There's no way for me to sign a form saying "these people are clearing out my house/garden."

And that's even assuming me hiring someone who's hiring a van will be acceptable. And managing to hire people who understand that 6 hours' work in a garden does not include after dark.
 
I've been somewhat cautious about picking stuff up recently. Is it ill-advised doing it with your hands, given the public health advice?
 
I suggest wearing decent work gloves (riggers or similar) and use one of the "helping hand" devices. Spray them with disinfectant when you've finished and wash your hands.

Using a binbag "ring" and the "helping hand" reduces the bending factor [ experience from beach and national park litter picking activities ] ...
 
I suggest wearing decent work gloves (riggers or similar) and use one of the "helping hand" devices. Spray them with disinfectant when you've finished and wash your hands.

Using a binbag "ring" and the "helping hand" reduces the bending factor [ experience from beach and national park litter picking activities ] ...
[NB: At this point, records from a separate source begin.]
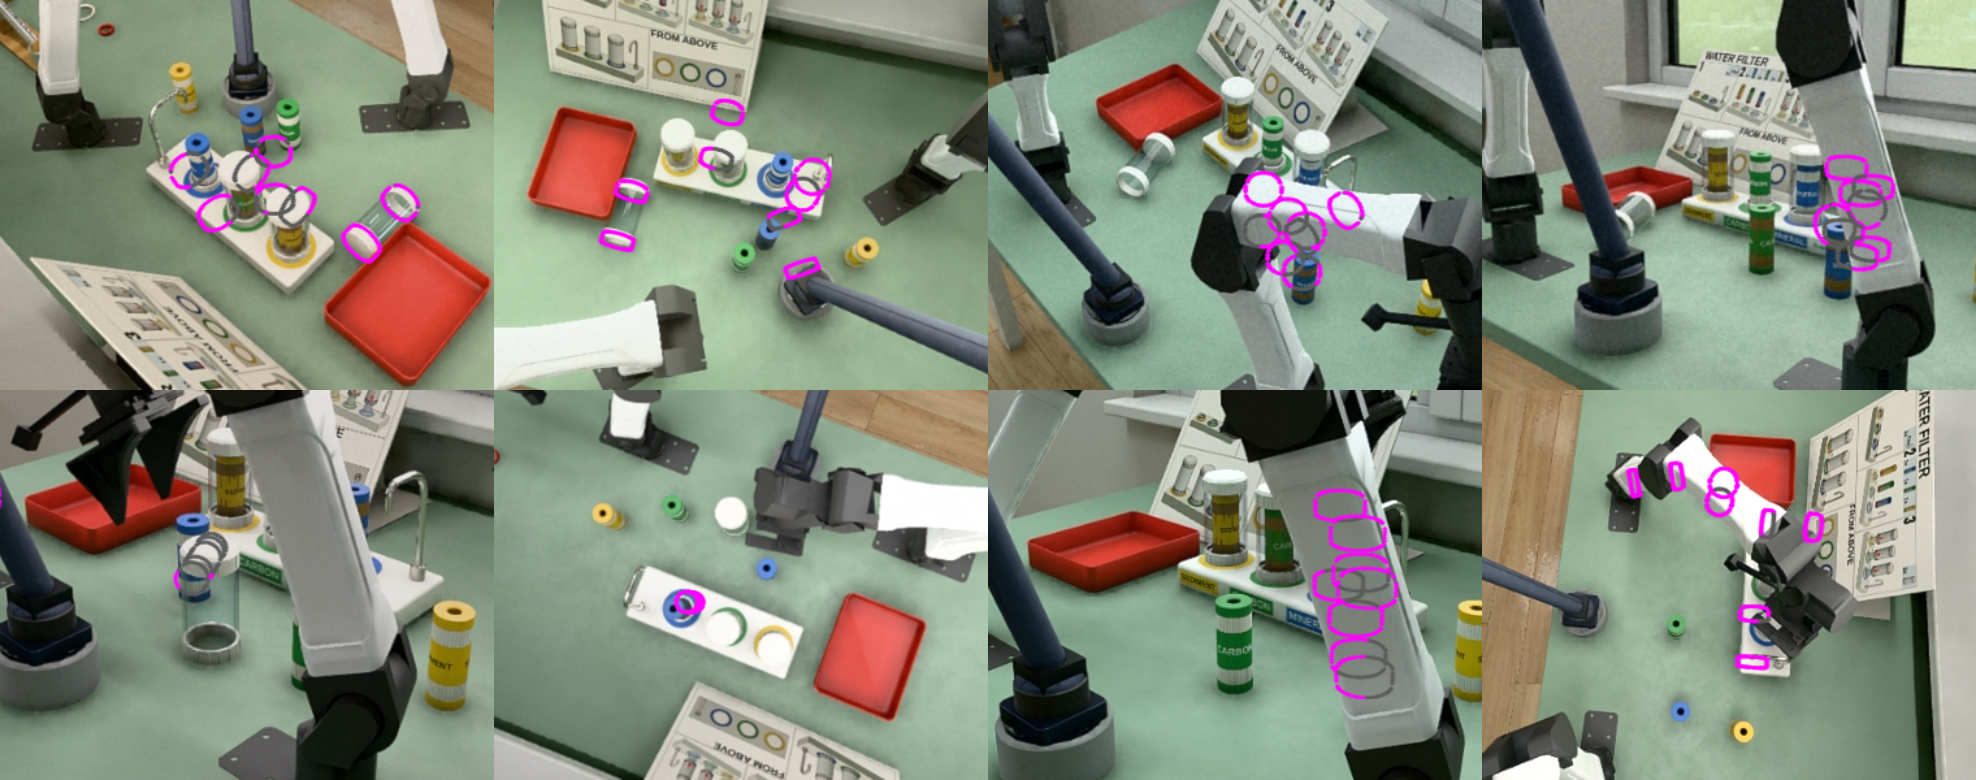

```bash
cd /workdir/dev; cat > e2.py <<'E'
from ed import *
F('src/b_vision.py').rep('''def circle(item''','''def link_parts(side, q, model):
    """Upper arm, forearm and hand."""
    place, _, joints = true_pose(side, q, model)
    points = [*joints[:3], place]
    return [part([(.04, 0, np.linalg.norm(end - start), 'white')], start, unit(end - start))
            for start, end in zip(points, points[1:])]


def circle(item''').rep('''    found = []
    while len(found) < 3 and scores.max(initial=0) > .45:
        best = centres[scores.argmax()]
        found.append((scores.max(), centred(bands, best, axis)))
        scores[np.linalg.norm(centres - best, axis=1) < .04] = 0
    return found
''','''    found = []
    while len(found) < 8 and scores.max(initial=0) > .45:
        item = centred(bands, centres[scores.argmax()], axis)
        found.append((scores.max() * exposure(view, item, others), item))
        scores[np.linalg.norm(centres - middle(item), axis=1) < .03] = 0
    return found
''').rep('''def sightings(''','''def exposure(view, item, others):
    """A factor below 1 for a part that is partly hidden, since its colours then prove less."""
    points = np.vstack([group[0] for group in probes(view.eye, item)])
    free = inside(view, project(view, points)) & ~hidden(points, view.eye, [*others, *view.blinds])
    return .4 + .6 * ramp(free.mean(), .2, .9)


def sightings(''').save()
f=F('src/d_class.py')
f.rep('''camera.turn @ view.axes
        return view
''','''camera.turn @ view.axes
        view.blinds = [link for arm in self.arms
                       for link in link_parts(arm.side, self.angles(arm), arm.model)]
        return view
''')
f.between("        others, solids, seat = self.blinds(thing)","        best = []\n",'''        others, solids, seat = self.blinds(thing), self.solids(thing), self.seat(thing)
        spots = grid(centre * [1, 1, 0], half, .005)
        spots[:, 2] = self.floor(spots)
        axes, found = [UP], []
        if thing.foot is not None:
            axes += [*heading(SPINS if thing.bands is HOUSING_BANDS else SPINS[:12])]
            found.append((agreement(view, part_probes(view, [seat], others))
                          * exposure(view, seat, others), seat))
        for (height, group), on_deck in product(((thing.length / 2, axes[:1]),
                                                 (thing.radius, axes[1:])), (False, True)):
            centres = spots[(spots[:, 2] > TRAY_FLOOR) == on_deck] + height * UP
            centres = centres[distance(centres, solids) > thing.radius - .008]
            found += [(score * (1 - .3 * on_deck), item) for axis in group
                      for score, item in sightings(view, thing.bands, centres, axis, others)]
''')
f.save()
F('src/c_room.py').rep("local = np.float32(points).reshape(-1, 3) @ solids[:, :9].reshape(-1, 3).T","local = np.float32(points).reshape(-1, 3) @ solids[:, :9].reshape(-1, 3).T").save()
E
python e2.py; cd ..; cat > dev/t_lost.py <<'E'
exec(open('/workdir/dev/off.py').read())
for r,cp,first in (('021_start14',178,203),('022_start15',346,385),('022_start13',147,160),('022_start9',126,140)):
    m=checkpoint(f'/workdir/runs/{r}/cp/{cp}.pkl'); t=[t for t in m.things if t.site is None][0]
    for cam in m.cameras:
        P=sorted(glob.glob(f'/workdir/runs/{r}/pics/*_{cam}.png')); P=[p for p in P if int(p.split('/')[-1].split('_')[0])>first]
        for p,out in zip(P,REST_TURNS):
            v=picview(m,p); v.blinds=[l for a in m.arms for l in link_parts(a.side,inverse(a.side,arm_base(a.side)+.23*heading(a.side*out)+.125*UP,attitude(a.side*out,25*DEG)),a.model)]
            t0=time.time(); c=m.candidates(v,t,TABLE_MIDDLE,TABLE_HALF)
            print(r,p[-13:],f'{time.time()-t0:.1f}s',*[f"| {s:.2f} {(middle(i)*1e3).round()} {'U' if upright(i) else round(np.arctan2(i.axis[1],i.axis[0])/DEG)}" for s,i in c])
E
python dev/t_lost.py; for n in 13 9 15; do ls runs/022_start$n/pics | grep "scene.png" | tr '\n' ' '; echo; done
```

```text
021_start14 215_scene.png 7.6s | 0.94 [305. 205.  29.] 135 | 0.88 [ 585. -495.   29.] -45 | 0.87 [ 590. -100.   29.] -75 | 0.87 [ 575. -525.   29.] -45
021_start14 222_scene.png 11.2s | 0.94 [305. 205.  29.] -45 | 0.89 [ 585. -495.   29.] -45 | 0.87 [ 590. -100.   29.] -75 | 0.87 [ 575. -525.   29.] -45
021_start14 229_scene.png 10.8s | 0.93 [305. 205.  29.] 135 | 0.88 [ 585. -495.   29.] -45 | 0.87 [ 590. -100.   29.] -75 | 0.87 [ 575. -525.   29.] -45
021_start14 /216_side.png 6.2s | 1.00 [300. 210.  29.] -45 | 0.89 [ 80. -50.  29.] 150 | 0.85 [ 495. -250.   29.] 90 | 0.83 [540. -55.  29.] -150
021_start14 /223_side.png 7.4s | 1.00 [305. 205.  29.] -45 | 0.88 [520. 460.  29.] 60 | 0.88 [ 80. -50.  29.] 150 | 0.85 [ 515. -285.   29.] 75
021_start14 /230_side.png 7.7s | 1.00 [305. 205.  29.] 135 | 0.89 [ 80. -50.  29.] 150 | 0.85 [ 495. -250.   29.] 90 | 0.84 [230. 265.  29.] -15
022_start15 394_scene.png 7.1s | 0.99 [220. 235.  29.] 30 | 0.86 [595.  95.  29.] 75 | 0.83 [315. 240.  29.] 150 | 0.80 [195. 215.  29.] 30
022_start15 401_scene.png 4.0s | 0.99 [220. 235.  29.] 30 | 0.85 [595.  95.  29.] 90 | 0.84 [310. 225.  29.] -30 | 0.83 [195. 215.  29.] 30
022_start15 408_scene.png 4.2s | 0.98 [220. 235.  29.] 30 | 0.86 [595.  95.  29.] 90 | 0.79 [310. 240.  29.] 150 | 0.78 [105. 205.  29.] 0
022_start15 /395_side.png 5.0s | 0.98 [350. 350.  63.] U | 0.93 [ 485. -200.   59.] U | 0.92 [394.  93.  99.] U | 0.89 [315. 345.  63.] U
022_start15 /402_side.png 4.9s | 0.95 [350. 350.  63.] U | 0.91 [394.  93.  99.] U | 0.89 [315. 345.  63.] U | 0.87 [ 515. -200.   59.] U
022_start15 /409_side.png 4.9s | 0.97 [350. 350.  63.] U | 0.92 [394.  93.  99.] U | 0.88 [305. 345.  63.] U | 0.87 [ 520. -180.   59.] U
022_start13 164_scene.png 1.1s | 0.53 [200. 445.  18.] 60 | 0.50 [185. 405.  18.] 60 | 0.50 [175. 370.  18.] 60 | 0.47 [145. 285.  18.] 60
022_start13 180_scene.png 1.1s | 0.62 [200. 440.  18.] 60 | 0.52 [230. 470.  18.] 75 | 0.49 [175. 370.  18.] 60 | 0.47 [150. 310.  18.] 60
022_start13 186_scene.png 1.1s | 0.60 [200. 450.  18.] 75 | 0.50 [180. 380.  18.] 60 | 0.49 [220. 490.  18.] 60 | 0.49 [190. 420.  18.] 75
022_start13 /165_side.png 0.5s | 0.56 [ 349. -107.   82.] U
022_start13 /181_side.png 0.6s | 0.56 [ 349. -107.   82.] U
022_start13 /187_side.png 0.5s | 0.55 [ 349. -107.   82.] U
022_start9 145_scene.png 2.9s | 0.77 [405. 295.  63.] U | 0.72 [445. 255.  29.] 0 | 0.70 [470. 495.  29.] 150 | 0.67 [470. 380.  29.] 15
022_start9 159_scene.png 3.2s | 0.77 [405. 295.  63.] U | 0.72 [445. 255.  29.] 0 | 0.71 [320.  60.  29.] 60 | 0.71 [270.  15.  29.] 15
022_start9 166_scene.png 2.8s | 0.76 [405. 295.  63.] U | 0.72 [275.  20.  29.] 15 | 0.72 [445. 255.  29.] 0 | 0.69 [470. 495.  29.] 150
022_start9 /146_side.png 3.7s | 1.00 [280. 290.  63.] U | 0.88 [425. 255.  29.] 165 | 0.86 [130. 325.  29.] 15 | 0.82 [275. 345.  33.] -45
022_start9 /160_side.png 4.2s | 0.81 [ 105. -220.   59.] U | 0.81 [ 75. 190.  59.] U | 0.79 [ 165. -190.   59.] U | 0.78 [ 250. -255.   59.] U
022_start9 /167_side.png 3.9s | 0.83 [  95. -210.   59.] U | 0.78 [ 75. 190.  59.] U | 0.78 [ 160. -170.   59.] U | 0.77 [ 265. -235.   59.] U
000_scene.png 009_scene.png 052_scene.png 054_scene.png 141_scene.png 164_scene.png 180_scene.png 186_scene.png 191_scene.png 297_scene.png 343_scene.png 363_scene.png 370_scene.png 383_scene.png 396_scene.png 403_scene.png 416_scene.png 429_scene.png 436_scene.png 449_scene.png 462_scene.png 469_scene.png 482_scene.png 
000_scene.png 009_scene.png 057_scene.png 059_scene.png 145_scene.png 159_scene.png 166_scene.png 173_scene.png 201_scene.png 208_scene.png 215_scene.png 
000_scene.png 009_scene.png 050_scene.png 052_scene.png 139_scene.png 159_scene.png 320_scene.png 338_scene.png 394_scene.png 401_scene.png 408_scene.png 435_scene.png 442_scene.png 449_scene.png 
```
I don't do formal litter picking as such, more picking up the odd bits I see, especially the inevitable and omnipresent Red Bull or Monster cans. My query was whether this was less advisable since the pandemic onset.
 
I don't do formal litter picking as such, more picking up the odd bits I see, especially the inevitable and omnipresent Red Bull or Monster cans. My query was whether this was less advisable since the pandemic onset.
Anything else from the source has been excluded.